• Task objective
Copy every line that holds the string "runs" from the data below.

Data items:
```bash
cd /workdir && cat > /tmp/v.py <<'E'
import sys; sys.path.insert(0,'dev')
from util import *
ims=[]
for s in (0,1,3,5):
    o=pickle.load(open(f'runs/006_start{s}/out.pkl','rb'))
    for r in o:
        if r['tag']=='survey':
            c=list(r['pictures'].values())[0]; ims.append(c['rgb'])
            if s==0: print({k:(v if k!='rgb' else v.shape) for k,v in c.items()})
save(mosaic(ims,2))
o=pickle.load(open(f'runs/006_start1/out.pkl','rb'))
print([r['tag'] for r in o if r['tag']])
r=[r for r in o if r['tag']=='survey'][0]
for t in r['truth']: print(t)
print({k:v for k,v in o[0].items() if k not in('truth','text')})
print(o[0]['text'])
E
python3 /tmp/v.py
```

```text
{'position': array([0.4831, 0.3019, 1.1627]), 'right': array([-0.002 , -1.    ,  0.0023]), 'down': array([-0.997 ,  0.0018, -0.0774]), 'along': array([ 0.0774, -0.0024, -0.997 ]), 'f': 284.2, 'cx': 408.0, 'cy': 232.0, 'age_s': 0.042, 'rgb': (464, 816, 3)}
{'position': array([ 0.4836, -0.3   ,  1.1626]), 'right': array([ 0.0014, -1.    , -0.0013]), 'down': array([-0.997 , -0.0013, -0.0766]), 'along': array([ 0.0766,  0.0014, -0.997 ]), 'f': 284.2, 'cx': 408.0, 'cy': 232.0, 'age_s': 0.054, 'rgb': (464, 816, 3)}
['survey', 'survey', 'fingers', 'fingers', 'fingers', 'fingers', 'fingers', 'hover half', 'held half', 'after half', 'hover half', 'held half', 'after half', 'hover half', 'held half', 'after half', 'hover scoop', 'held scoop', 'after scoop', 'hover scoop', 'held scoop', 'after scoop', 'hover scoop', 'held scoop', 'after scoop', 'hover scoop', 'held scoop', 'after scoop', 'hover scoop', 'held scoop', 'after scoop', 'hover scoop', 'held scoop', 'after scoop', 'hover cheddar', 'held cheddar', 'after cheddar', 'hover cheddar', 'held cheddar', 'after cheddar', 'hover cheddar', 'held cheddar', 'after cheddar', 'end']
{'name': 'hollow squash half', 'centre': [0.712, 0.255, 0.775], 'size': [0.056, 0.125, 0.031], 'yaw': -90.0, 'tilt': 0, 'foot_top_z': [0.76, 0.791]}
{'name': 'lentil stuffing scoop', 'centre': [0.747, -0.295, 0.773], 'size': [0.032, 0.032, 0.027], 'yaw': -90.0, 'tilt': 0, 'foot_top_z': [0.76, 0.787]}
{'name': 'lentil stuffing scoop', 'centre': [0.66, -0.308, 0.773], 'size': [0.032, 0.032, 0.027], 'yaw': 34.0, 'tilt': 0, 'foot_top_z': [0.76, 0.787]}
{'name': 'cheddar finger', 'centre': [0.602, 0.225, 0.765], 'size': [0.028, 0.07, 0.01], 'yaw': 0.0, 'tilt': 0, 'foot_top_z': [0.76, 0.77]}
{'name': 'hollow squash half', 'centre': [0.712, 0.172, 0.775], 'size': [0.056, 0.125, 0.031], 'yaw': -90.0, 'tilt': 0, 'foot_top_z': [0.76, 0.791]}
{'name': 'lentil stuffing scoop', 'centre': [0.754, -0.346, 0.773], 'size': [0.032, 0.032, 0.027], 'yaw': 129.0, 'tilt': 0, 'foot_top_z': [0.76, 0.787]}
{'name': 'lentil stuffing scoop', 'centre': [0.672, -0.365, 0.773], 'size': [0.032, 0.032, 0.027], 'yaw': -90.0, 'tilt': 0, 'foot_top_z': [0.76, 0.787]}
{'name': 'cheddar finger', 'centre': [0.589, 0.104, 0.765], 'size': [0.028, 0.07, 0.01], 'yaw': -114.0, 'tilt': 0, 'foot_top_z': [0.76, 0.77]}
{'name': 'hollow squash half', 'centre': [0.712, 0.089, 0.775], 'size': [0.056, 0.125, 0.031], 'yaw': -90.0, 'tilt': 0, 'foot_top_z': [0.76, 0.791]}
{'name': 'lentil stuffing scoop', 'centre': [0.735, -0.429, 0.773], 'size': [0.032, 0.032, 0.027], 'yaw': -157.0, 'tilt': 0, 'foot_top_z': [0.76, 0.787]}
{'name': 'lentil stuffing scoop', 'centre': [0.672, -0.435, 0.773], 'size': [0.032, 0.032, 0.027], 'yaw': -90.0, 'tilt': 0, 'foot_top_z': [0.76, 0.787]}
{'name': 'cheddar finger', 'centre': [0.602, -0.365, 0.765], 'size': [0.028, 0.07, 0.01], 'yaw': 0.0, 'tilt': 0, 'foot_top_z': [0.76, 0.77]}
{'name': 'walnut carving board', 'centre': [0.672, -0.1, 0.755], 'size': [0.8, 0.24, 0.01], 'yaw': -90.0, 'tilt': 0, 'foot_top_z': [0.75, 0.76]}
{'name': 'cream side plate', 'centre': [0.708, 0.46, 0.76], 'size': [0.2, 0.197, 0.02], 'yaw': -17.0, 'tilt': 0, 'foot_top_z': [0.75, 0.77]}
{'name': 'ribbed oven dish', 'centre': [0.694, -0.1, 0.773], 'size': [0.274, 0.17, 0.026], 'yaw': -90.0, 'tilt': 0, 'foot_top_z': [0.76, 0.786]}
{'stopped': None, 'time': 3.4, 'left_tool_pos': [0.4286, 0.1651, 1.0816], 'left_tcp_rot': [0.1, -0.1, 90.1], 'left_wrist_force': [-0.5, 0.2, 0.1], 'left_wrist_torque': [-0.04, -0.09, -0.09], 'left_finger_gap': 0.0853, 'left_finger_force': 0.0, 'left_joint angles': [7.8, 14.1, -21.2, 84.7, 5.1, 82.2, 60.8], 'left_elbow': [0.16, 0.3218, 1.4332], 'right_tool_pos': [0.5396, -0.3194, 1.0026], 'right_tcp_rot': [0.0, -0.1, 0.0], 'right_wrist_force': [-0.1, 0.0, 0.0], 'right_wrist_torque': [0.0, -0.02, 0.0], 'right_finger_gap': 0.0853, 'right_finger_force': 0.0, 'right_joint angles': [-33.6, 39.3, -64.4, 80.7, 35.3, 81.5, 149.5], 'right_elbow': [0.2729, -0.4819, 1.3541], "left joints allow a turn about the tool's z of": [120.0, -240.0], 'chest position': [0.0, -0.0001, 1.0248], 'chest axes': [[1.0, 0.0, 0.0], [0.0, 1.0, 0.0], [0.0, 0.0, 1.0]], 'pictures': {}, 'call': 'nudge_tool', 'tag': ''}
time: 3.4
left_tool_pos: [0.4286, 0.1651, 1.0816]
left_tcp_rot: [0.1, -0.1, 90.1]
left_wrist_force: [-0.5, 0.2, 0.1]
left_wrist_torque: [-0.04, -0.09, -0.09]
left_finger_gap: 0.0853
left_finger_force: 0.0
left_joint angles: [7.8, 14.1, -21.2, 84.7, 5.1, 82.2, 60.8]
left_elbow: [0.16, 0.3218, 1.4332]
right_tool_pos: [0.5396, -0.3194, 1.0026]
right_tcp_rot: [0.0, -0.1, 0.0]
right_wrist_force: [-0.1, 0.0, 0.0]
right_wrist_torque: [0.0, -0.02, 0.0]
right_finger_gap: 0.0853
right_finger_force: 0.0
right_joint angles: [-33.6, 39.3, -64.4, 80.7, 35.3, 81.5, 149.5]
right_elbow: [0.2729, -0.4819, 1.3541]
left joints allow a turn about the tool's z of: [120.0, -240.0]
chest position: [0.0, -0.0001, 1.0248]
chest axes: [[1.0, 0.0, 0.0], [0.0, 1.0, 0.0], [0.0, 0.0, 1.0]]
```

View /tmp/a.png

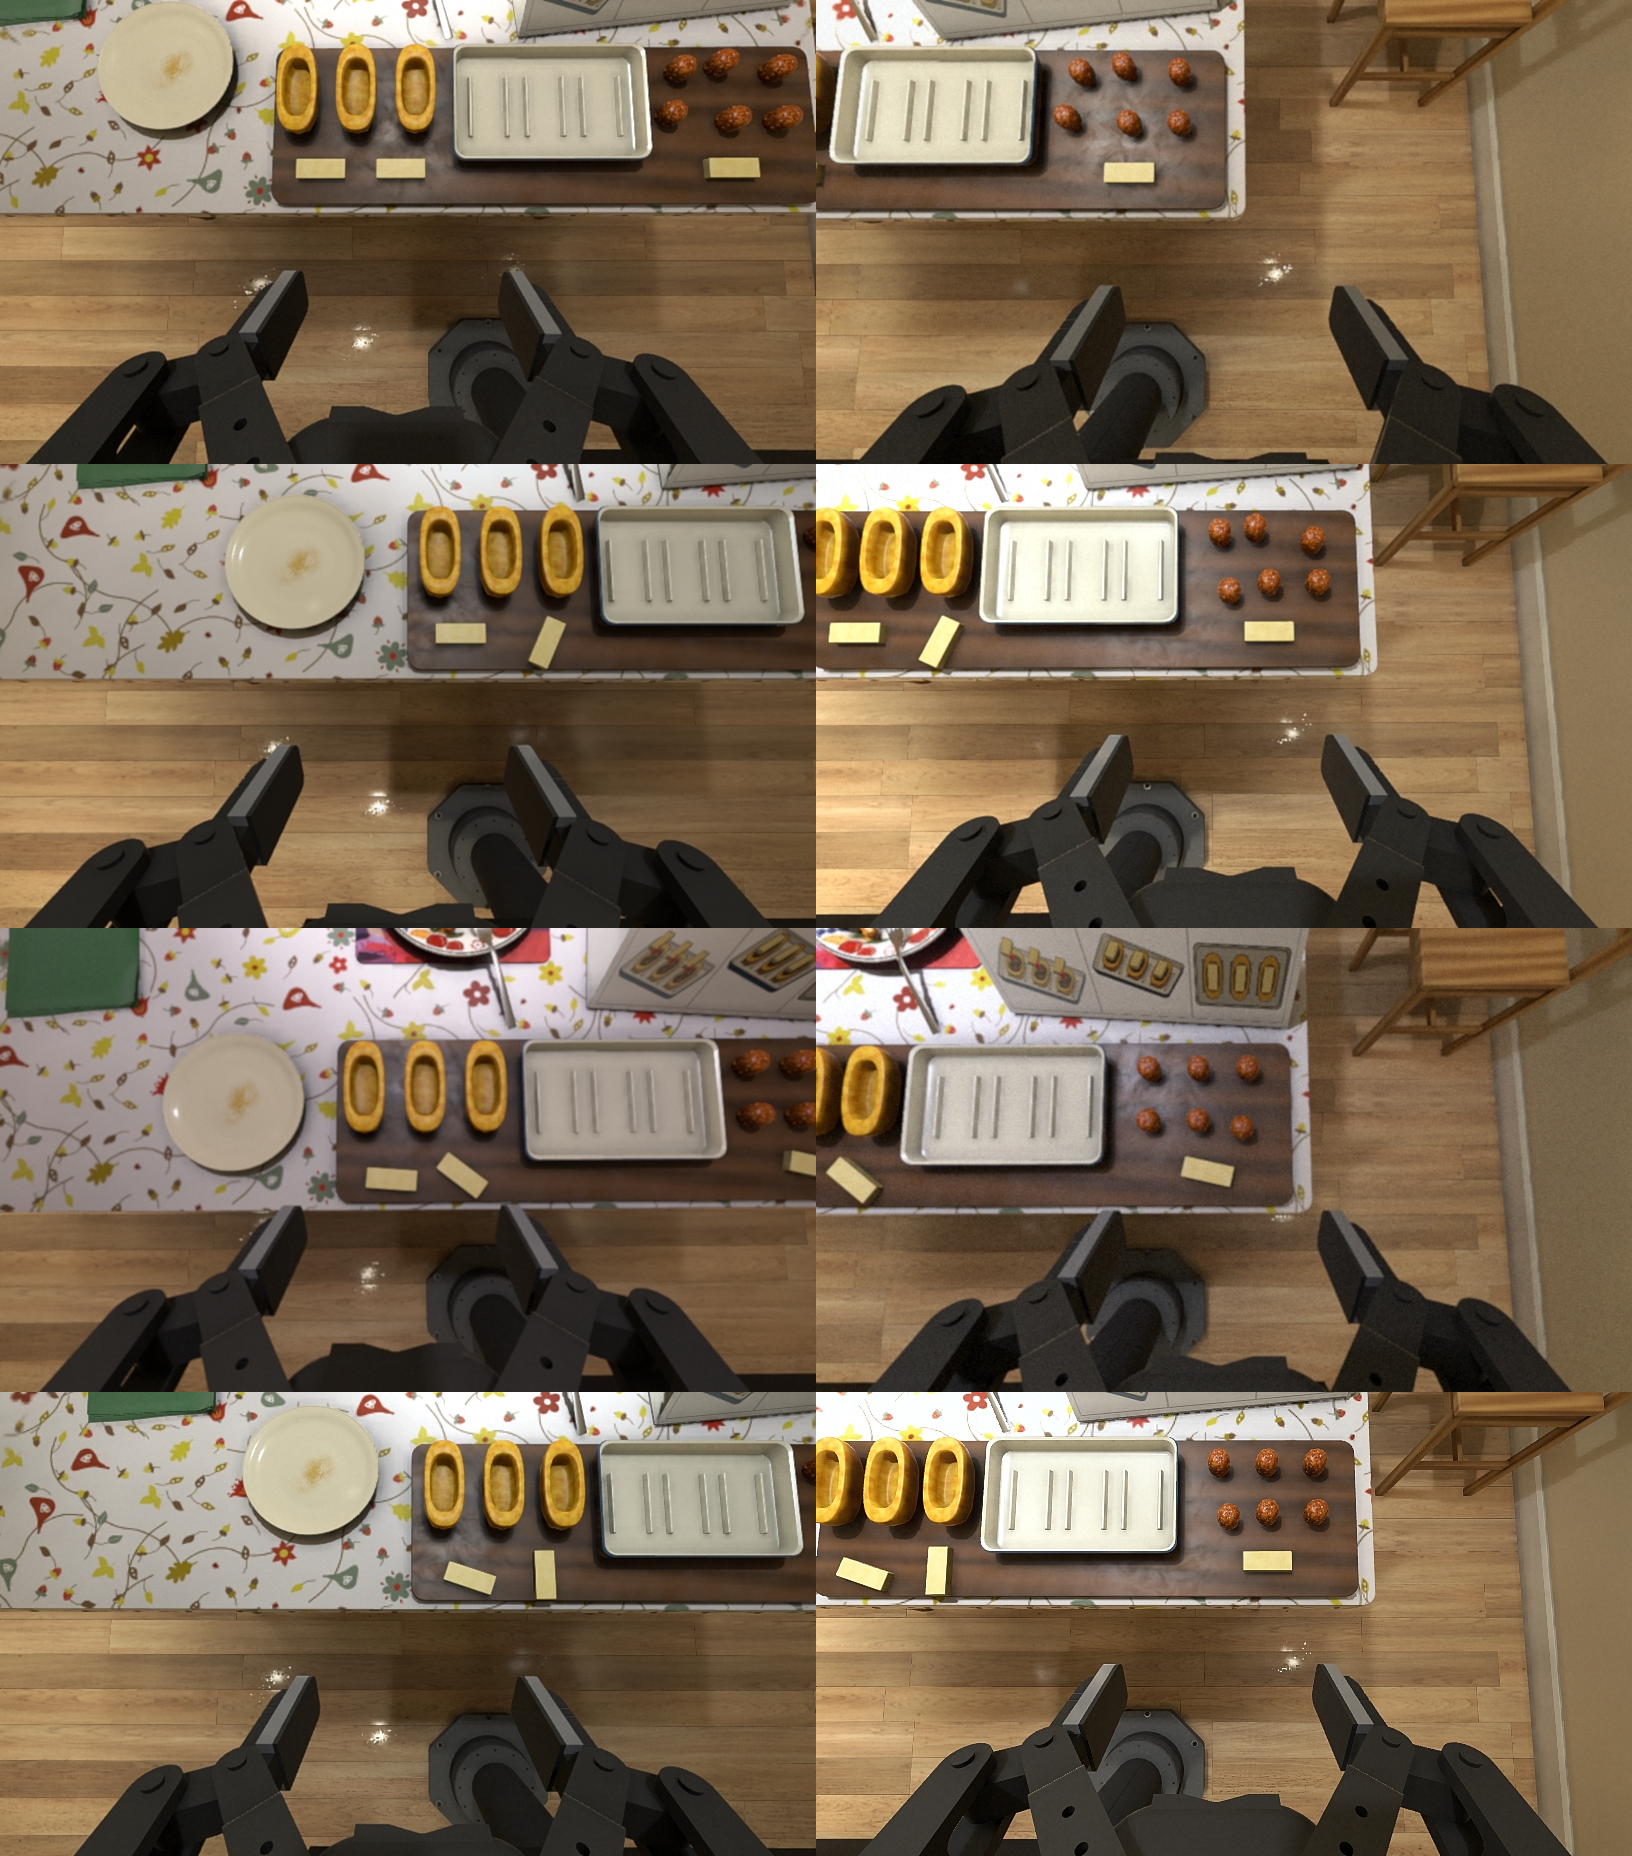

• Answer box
    o=pickle.load(open(f'runs/006_start{s}/out.pkl','rb'))
o=pickle.load(open(f'runs/006_start1/out.pkl','rb'))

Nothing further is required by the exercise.